Understanding that God's justice is strictly retributive influenced my emotions this evening. it was with satisfaction that I read John Allen Muhammad was put to death. It was fitting. It was just. But I viewed it with a grim, even sorrowful, eye. Muhammad's attorney was right. "It's just a tragic situation all around."

At this point, someone may ask how you can find satisfaction in an execution and yet be less than pleased at the same time. The answer is simple. I think this way because this is the way God thinks, and I'm trying to think like he does. Here's God's attitude toward the justice he demands:

Say to them, ‘As surely as I live, declares the Sovereign LORD, I take no pleasure in the death of the wicked, but rather that they turn from their ways and live. Turn! Turn from your evil ways! Why will you die, O house of Israel?’ (Ezek 33:11 NIV 84)

God takes no pleasure in the death of the wicked because the objects of his wrath are also objects of his love. In fact, whenever we call someone a sinner, we are automatically calling them an object of God's love for "God demonstrates his own love for us in this: While we were still sinners, Christ died for us." (Rom 5:8 NIV 84).

And so we are faced with this peculiar situation: God's retributive justice was meted out against his Son, who had done no wrong, so that the guilty could go free. God's pleasure was for his Son to die so his enemies could live. In light of this odd reality, all we can conclude is that God is exactly as he says he is: …slow to anger, abounding in love and forgiving sin and rebellion. Yet he does not leave the guilty unpunished… (Num 14:18 NIV 84).

Since God is the standard of righteousness and since sin is any lack of conformity to his character, I'm compelled to try (through the power of the Holy Spirit) to think God's thoughts after him. Thus my grim satisfaction to the news this evening.

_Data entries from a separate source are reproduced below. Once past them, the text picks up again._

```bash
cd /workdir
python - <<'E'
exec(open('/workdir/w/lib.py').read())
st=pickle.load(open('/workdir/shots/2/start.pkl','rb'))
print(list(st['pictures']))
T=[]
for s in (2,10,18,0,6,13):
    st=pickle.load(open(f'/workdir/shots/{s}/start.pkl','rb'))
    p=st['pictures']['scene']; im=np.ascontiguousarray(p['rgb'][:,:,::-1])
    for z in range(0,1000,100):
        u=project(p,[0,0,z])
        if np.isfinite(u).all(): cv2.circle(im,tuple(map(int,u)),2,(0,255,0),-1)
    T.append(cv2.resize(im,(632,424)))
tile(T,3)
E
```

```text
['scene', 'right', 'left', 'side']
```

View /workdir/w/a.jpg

I wish I could report that John Allen Muhammad turned from his sin at the end, but there is no evidence of that. In fact, the reports all indicate that he was defiant to the end. So, at 9:11 PM Eastern Standard Time, John Allen Muhammad began his real sentence: an unbroken experience of conscious suffering that will go on without a moment's respite forever. Thinking about this gives me no pleasure whatsoever. But I have to admit, it is just.